That's an interesting one, which you could argue on both sides.
Oddly, the service you'd claim to be providing here is
as much as anything a redistribution service - from
people who want sets now to people who may want
the sets next year (ironically
since redistribution in a different context is something
I normally favour a lot more than you or Larry do :) )
Whether you're benefitting people I guess depends on
factors like whether people who had the sets now would have
got bored with them after a year and sold them anyway. You'd
certainly be denying people the chance to play with the sets now.

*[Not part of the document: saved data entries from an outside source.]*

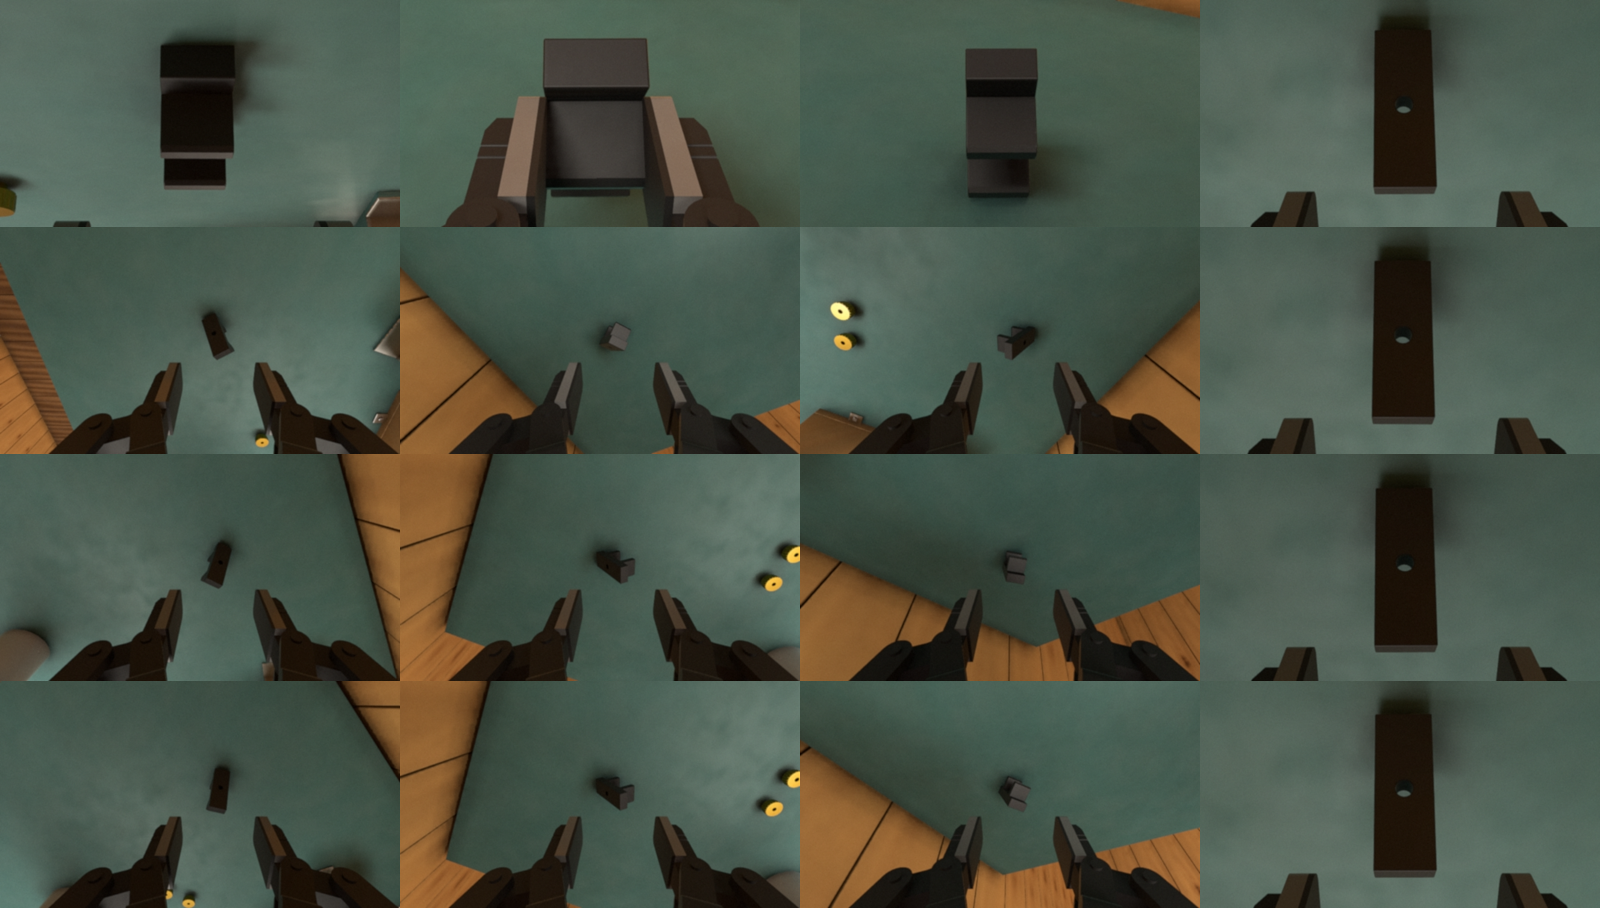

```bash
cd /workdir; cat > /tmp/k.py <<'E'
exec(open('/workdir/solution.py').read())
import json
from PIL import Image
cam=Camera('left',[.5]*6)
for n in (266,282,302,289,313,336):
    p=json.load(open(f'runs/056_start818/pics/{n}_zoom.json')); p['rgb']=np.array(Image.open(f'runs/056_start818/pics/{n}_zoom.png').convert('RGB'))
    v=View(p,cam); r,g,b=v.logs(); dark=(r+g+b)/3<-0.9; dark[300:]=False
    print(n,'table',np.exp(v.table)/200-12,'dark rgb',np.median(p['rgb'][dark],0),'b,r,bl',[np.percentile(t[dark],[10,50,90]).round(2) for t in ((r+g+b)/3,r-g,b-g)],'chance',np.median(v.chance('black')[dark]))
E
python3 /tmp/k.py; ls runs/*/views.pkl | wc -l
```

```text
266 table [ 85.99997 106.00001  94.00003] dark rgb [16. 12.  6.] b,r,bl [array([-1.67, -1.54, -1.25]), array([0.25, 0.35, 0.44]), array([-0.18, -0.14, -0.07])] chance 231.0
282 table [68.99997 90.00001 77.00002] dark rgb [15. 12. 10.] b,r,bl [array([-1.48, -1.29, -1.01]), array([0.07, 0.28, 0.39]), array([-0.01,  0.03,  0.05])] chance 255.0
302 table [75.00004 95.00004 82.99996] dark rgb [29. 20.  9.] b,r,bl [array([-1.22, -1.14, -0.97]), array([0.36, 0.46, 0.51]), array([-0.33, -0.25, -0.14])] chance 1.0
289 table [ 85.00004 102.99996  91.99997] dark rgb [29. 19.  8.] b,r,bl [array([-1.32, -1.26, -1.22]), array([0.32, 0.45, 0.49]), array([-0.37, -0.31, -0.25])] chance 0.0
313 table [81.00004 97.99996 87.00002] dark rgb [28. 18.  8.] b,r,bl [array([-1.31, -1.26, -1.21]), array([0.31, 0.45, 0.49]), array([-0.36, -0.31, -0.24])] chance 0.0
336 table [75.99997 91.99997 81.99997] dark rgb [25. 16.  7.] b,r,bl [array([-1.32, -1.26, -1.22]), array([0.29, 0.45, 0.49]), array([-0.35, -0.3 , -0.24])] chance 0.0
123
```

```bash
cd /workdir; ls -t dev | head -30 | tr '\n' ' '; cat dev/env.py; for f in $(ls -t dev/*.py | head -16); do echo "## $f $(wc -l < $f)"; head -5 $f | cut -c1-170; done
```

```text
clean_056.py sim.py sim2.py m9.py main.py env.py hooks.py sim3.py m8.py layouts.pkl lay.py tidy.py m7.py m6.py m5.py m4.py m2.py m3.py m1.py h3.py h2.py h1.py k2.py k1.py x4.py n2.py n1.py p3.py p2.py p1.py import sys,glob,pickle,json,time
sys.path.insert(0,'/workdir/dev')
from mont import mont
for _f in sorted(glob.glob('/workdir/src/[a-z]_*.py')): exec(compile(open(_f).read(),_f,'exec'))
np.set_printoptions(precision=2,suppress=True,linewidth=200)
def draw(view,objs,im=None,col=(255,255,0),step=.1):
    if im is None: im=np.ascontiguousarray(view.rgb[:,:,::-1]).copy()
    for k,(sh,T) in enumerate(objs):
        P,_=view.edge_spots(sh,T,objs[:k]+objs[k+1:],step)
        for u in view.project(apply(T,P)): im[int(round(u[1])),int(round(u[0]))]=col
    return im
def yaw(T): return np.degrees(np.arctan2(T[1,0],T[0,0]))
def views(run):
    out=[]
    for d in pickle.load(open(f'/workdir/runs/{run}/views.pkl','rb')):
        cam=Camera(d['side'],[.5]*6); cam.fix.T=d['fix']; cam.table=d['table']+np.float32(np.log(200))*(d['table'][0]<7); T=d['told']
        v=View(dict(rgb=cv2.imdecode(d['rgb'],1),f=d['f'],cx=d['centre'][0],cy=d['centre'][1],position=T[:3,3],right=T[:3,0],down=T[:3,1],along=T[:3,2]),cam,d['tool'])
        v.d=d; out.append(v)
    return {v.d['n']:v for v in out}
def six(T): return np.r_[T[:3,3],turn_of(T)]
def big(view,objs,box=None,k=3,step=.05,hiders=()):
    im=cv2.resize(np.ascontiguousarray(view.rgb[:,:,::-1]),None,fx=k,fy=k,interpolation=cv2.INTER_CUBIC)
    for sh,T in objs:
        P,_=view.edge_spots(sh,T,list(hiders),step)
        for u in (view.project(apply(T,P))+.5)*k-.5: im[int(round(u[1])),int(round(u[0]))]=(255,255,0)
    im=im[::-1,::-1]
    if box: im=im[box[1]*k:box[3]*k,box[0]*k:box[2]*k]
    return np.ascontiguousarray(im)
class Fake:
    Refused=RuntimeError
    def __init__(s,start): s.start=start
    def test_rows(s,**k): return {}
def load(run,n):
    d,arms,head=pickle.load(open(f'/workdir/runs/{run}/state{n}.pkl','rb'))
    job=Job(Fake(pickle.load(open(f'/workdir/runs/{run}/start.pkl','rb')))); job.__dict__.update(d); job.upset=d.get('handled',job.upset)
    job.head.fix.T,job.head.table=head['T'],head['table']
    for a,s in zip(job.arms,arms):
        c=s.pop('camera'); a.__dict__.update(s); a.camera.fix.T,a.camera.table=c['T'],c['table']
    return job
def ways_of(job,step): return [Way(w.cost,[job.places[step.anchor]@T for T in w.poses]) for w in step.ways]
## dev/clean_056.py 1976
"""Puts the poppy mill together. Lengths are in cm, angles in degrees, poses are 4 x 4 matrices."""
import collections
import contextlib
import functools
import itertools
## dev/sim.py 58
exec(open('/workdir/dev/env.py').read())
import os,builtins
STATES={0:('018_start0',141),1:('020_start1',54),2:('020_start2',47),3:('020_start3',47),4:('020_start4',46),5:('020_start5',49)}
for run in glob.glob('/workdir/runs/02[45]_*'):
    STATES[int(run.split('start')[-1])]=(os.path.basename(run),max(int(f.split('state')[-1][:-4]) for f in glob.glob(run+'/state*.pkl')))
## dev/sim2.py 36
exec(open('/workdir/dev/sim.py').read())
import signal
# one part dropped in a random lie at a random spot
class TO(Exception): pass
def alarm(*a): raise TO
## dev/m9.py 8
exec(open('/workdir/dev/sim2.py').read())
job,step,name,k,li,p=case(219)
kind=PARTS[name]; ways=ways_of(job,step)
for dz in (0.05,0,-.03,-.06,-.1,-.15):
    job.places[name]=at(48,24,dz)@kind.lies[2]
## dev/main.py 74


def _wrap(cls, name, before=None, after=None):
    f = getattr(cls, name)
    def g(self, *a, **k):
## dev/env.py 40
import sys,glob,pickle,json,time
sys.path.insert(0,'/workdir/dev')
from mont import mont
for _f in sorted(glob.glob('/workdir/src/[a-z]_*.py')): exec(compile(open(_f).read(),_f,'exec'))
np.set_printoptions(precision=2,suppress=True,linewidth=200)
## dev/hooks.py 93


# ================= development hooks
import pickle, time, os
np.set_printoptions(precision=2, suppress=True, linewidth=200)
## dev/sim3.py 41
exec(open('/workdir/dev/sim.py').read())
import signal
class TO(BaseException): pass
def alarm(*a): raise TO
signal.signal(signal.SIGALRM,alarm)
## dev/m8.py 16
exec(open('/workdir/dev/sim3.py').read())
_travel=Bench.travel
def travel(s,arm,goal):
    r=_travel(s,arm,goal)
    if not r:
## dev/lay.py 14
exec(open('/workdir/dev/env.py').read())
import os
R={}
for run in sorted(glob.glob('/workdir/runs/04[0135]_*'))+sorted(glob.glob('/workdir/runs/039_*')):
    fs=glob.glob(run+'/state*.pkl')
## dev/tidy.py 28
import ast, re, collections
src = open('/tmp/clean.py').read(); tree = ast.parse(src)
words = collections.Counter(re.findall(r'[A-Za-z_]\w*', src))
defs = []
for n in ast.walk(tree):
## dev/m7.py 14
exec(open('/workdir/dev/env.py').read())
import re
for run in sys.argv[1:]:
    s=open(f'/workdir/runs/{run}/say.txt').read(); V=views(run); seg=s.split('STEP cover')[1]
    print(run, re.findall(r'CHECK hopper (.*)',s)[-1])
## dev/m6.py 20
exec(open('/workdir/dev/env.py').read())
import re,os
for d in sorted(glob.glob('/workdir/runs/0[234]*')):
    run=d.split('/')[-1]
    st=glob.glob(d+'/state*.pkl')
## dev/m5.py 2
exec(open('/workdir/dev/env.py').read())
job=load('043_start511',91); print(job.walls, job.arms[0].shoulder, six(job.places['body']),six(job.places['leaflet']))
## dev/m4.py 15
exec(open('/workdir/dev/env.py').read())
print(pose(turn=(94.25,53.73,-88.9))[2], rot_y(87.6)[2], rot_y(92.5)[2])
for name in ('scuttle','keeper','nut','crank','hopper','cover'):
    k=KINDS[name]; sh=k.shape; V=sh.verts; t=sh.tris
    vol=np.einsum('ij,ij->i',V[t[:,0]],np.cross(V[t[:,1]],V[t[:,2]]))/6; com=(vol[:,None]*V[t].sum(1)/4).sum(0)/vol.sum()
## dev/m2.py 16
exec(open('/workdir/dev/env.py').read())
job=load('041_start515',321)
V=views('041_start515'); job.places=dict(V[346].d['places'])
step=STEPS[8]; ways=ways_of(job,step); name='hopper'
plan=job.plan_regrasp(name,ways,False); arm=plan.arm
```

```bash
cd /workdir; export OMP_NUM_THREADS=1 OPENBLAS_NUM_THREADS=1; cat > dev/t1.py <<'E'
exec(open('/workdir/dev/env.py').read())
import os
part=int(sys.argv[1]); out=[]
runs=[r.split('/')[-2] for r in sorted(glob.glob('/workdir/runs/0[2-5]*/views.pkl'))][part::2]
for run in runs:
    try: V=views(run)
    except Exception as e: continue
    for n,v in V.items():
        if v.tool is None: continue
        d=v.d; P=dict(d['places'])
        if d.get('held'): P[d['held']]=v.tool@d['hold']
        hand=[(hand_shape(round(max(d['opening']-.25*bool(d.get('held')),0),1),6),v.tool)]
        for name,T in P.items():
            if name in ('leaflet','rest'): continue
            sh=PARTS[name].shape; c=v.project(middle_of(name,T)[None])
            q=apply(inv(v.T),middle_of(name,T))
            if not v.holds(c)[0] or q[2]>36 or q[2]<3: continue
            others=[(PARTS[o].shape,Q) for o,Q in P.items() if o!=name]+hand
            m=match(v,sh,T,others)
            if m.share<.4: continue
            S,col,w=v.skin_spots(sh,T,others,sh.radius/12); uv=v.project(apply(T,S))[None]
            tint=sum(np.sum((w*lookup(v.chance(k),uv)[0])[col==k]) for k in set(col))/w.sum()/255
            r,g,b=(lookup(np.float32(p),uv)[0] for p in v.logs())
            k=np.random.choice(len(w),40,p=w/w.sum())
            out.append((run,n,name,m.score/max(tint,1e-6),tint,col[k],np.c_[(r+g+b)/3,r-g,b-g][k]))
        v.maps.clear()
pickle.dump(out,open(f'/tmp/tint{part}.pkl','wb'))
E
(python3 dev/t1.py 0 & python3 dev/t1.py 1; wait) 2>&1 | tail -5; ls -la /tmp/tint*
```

I'm not certain either way on that one. I think my view of
whether what you were doing was morally right might depend
on your motives - if you were mostly thinking 'yeah - get the sets now
when they're cheap and reflog them once prices have risen a bit'
then that would sound dubious. If you were genuinely thinking
'some people in a years time will want the sets and I'm
making some money by giving them
a chance to buy them' then that would sound more reasonable.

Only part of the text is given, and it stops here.